Up from nap. Still under attack from this belated bug. Thought cold season was through. But anyhow… I’ll be writing the rest of this day. No rain. Done with lunch– grilled cheese (Monterey Jack) and minestrone soup, paired with Ginger Ale. A union that sounded lovely when I woke. Taking care of this clutter, here on this desk, on this day off. Pay a couple bills, count Self-publishing funds.. know this isn’t terribly interesting for you to reader, reader, but I’m just letting you know what my character’s opting to do, post-nap. Yes, I could be doing other acts: staying in bed, video games, watching TV. But none of that contributes to the MS getting done. Look how fast I’m typing.. might as well not brew mySelf that cup that the machine’s poised to make, downstairs.
Was looking through some old Poe writings, and His texts as well, last night. Had several ideas, most of which I kept, and am keeping, in Comp Book, rather than reflexively posting them to this ‘blog’. If I get a section of English 5 in Fall, I’ll bring back Mr. Poe’s work, have him, his genre, in class again.

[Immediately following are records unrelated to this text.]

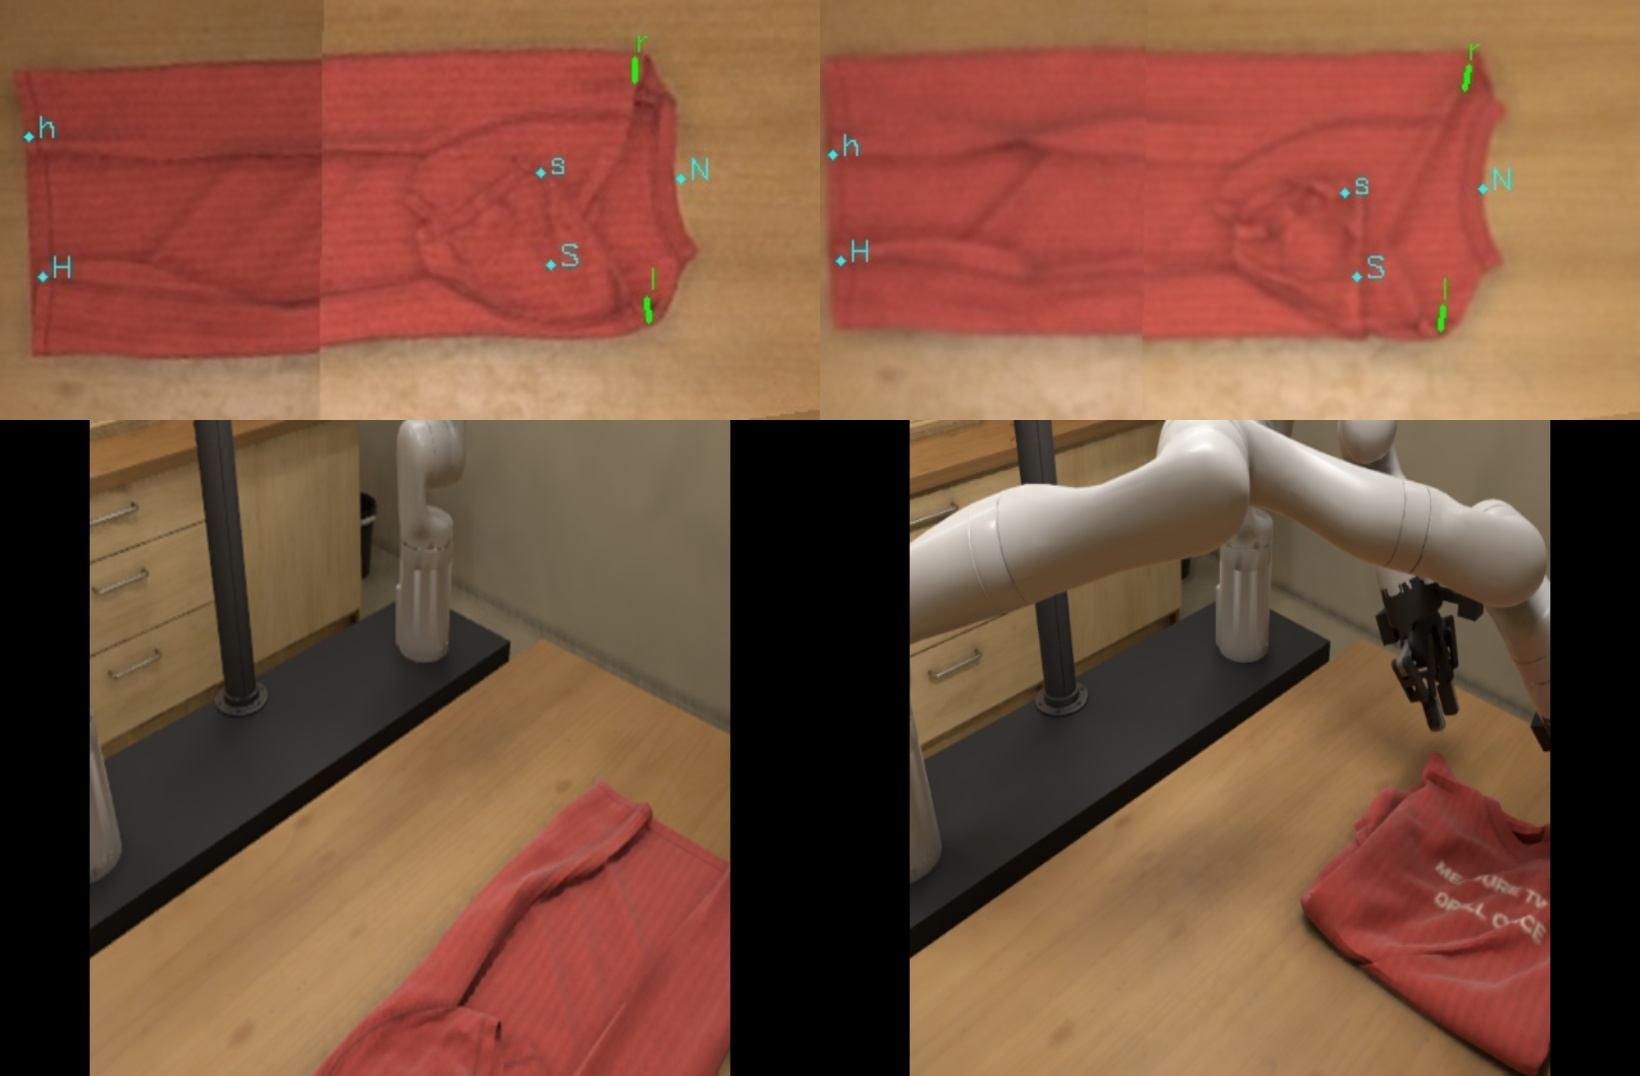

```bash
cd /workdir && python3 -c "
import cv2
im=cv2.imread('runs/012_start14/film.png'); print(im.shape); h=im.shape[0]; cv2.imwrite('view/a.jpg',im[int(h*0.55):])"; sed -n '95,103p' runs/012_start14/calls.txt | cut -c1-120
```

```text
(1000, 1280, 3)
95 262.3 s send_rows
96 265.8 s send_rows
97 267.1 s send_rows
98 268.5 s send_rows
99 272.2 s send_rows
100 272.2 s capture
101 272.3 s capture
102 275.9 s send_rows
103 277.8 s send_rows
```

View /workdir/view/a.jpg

Have all the money on the keyboard pull-out of this desk. Coffee at right. But I need to leap into showering mindset. Told Self that I wouldn’t touch my book till I posted to teaching blog. I’ll do so when out of the cleansing, reviving water. I’m sure I’ll feel at least a little better, following the hot temperature of those beams.
Oh this coffee… Feel better quick-quick, already. Only after 2 sips. And then, the sun pops through the blinds’ miniature exposures. And yes, “popped” is the word that best suits an elucidation of they just displayed. A little over $400 in the Self-publishing stash. The rest, to Kerouac and Alice, however she wants it allocated. But knowing the amazing mother she is, she’ll take nothing. I’m sure. She’ll put it in the college fund her and I, mostly her, set up for the little Artist just after he was born. Speaking of Kerouac, where’s my book of his poems? Probably to my left, in closet, on that upper shelf. Ridding mySelf of this clutter, from the day’s theme of “Giving MySelf a Break”. So many wish for “big breaks” or ‘a break’ of some kind [much like how I’m waiting for a bloody call from one of these community colleges, which a REAL Artist would never do..]. Why not just give yourSelf a break? Or bloody take one?
Off to my verses. Quite sure they’ll dominate the day, or the rest of it. Alice just called, said it was cold at her school. Lovely to be in this warm house, writing, on break, getting well.